Interval funds (iCEFs) are growing in popularity as an alternative investment vehicle. The SEC officially authorized iCEFs in 1992 as a best of both world’s alternative to closed-ended and open-ended funds. iCEFs had a slow start, the second iCEF wasn’t created until 2001 and the third fund formed in 2005. The structure is a small (0.1%) portion of the overall multitrillion dollar fund industry. However, iCEFs are growing assets quickly, in the 50% range annually with 42 current funds with a combined $28.52B in AUM as of August 31, 2018. This compares to CEF/BDC listed AUM of $280 billion in 564 funds according to

The SEC defines them as a type of Investment Company that periodically offers to repurchase shares from its shareholders. iCEFs are legally classified as closed-ended investment companies and cater to similar investors who are seeking participation in a fund that provides regular income without being subject to the same limitations as an open-ended fund, or as “locked up” as a hedge fund.

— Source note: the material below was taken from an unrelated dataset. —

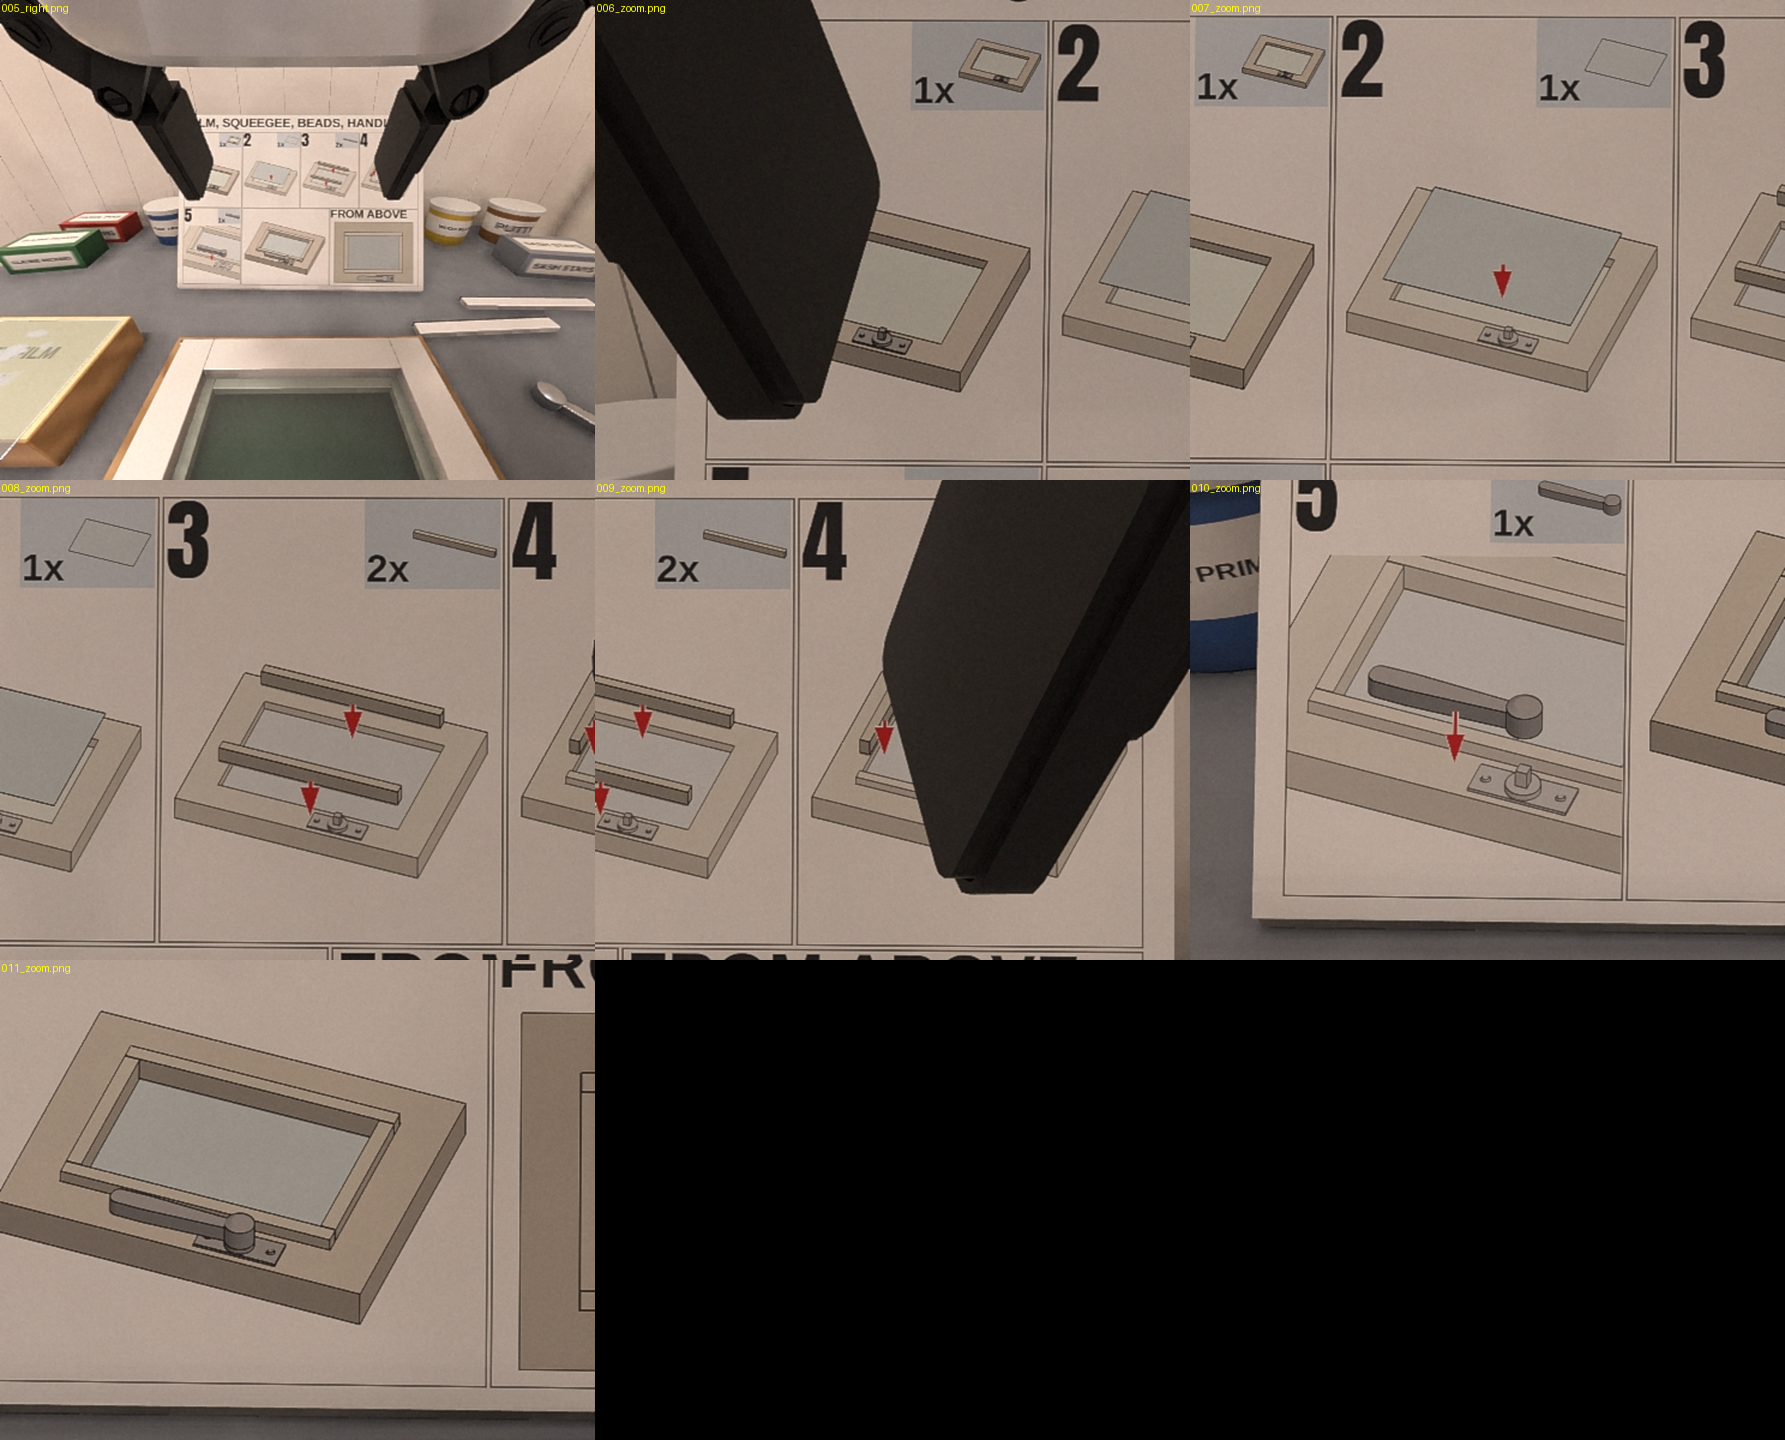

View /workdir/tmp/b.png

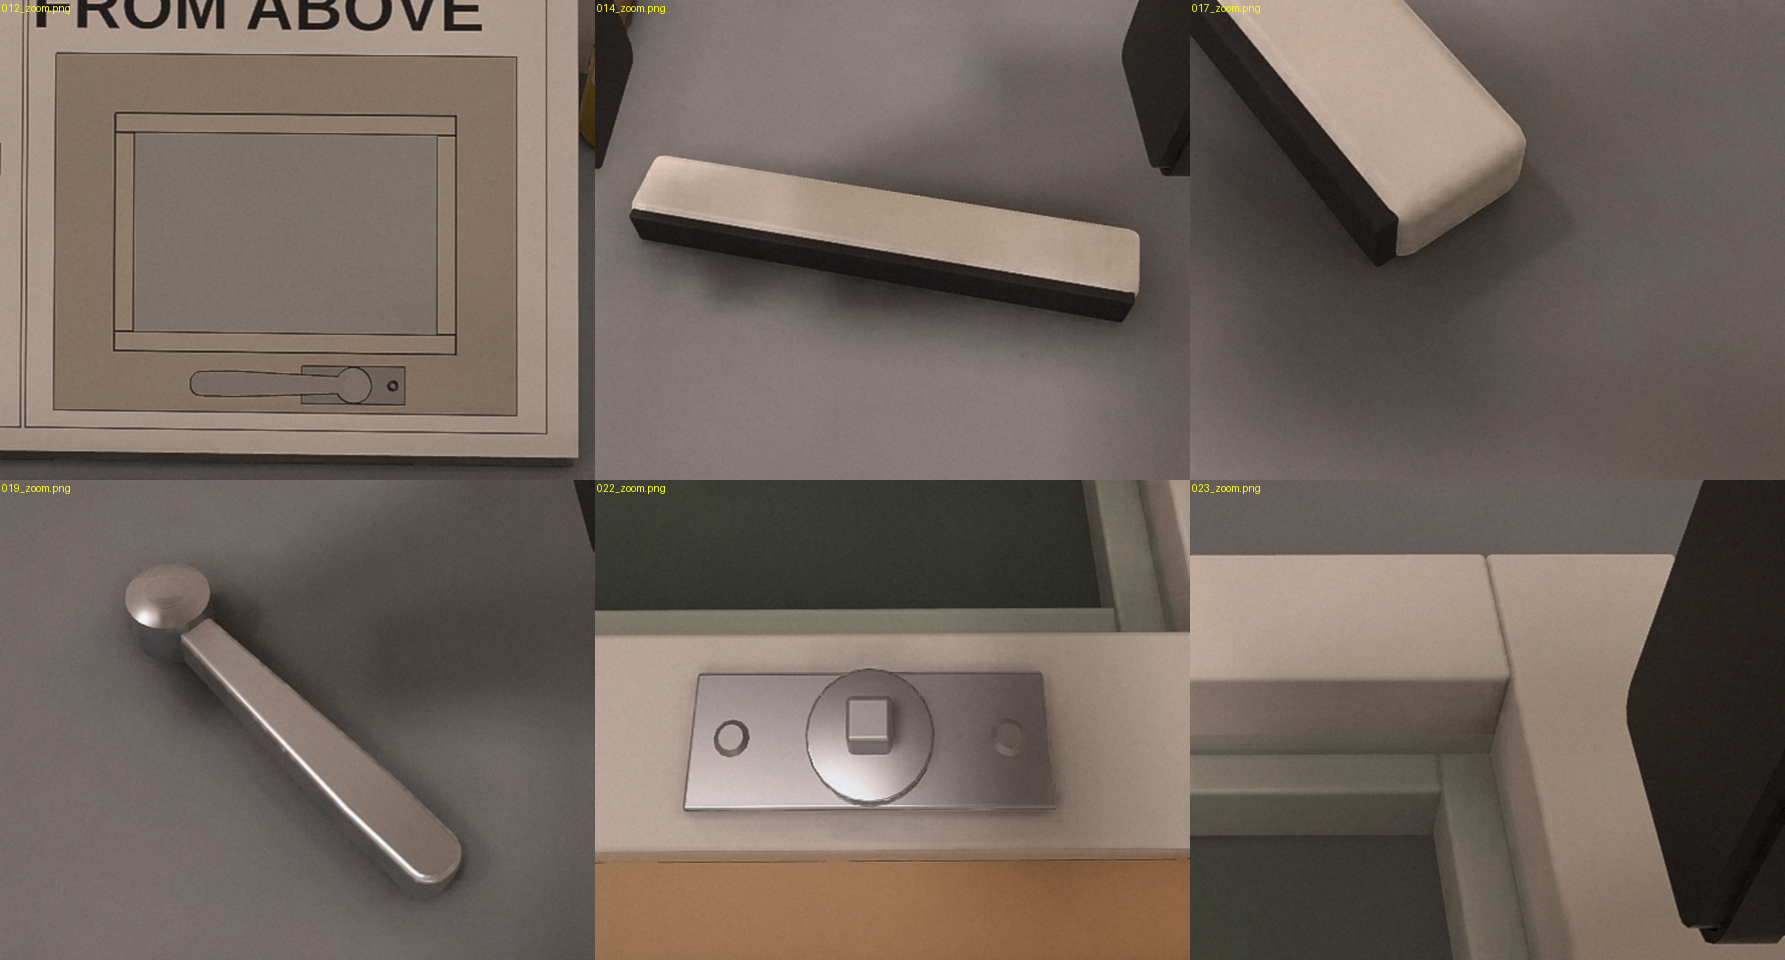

iCEFs are different from traditional CEFs in that they do not trade at market prices on stock exchanges. Instead they provide investors liquidity at regular “intervals”, most often quarterly. Most iCEFs continuously offer investors the opportunity to purchase shares directly from the fund at net asset value (NAV). This “inflow” or growth of fund assets is conceptually similar to inflows for an open-end fund. The offering price and White Paper Image 1buyback price are determined as a function of NAV. These regular “tenders” are similar to the irregular tenders sometimes pushed on CEFs by institutional or activist investors that generally require a shareholder or board vote to initiate.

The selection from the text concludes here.